Borgo San Daniele, profumi di Friuli

In un territorio caratterizzato dall'incrocio di culture, la famiglia Mauri propone un vino orgogliosamente locale

12-01-2017
Lo Jiasik bianco dell'azienda agricola di Corm

Lo Jiasik bianco dell'azienda agricola di Cormòns, in provincia di Gorizia, prende il nome dal borgo dal quale arrivano il Riesling e la Malvasia Istriana che lo fanno nascere: è uno dei prodotti di punta di Borgo San Daniele

Riportare i profumi del Friuli in un bicchiere di vino. Cercare di trasmettere sentori ed emozioni di una terra ricca di storia, e che deve essere valorizzata per quanto può dare.
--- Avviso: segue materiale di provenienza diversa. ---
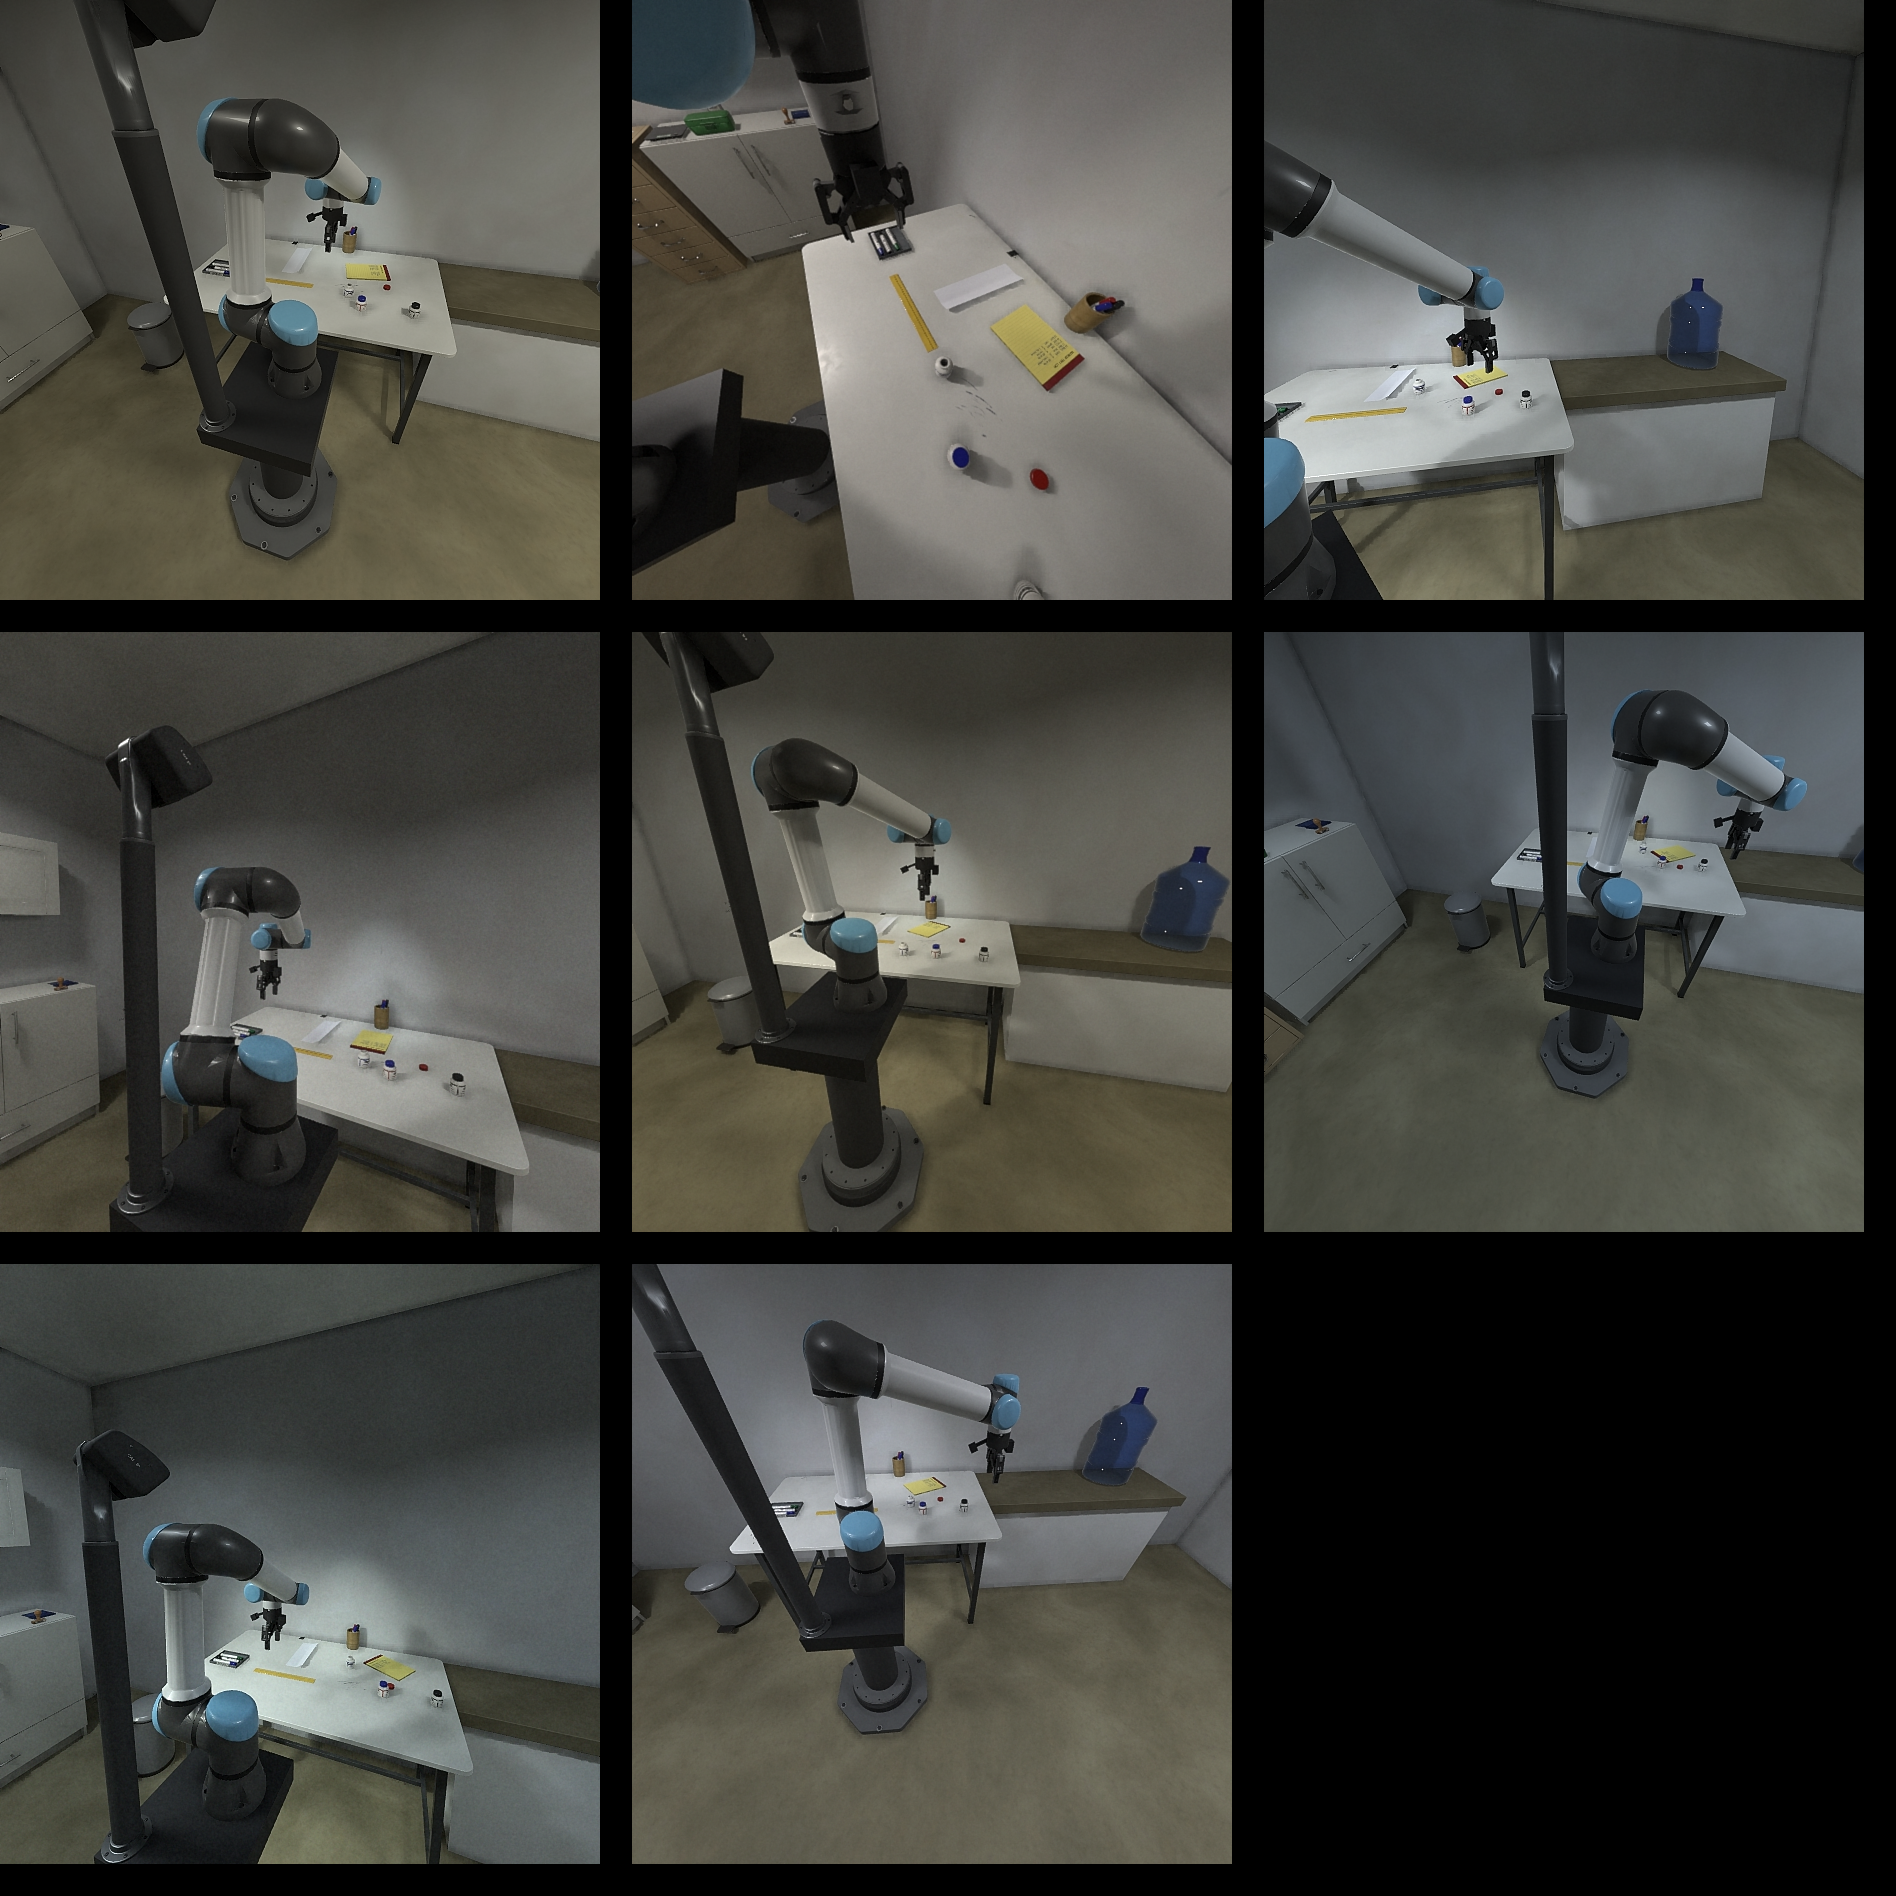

Sono certamente degli obiettivi ambiziosi, quelli dell'azienda agricola Borgo San Daniele di Cormòns, in provincia di Gorizia, dove il pensiero fisso non è quello di fare un vino che piaccia a tutti, ma che abbia un forte legame con il territorio.

«Siamo in un territorio dove esiste un incrocio di culture – spiega Alessandra Mauri, che guida l'azienda assieme al fratello Mauro – Culture che si parlano anche nel mondo del vino, culture da preservare». Si tratta di un'azienda da 18 ettari, con una produzione annua di circa 70mila bottiglie, che lavora in biodinamica, dove il centro dell'attenzione è dedicato al vigneto.

«Nelle nostre vigne – spiegano i titolari - non utilizziamo prodotti di sintesi: sì a rame e zolfo, ma soprattutto sì a infusioni di equisetum, tarassaco e ortica, che ci danno ottimi risultati se applicati in opportuni momenti della stagione vegetativa».

Alessandra Mauri

Alessandra Mauri

Tre i monovitigni: il Friulano, bandiera del territorio, il Pinot Grigio, pieno e morbido, e la Malvasia Istriana, fresca e sapida. Ma stupisce soprattutto come questi vitigni concorrano in modo eccellente alla realizzazione di due prodotti di altissimo livello: lo Jiasik bianco e l'Arbis blanc.

Il primo prende il nome dal borgo, Giassico, dal quale arrivano il Riesling e la Malvasia Istriana che vengono utilizzati per la sua realizzazione. «Questo è il nostro omaggio a due culture che si parlano – spiega ancora Alessandra Mauri – E lo facciamo con un vino che parla tedesco, il Riesling, unito alla nostra Malvasia Istriana».

Lo Jiasik bianco 2015 è un vino dove i profumi sono inebrianti: i vini di Borgo San Daniele sono comunque tutti caretterizzati da bouquet particolarmente intensi e affascinanti. E l'incrocio di culture sembra essere azzeccato, con la sensazione che la qualità di questo prodotto possa definirsi con maggiore precisione nel corso di qualche ulteriore mese di affinamento in bottiglia.

L'Arbis Blanc, invece, è un prodotto che sorprende proprio per la sua enorme freschezza e per un naso ricco. «Arbis è al tempo stesso l'alternativa e il complemento dei monovitigni. Pur nella consapevolezza della reciproca diversità è splendida l'unione di queste uve che si completano l'un l'altra». Arbis significa erba e la volontà è quella di riprodurre in un vino la grande gamma di erbe aromatiche del territorio friulano.

E c'è un segreto, come racconta Alessandra Mauri: «È un po' il vino della memoria e si fa un po' come si faceva nel passato: la botte del vino bianco non era mai vuota, fino all'arrivo del vino nuovo. Così, adesso, noi teniamo parte dei lieviti e una piccola parte del vino dell'anno precedente nelle botti dove arriva l'Arbis, in una sorta di metodo Soleras». Viene realizzato Sauvignon, Chardonnay, Pinot Bianco e Friulano, e l'annata 2014, particolarmente fresca, è sicuramente da tenere d'occhio per il futuro.

A proposito di futuro: presto sarà presentato ufficialmente anche Santòn, il primo vermouth agricolo friulano a completa filiera artigianale. Abbiamo avuto la fortuna e il piacere di assaggiarlo in anteprima: è un prodotto che probabilmente farà parlare di sé.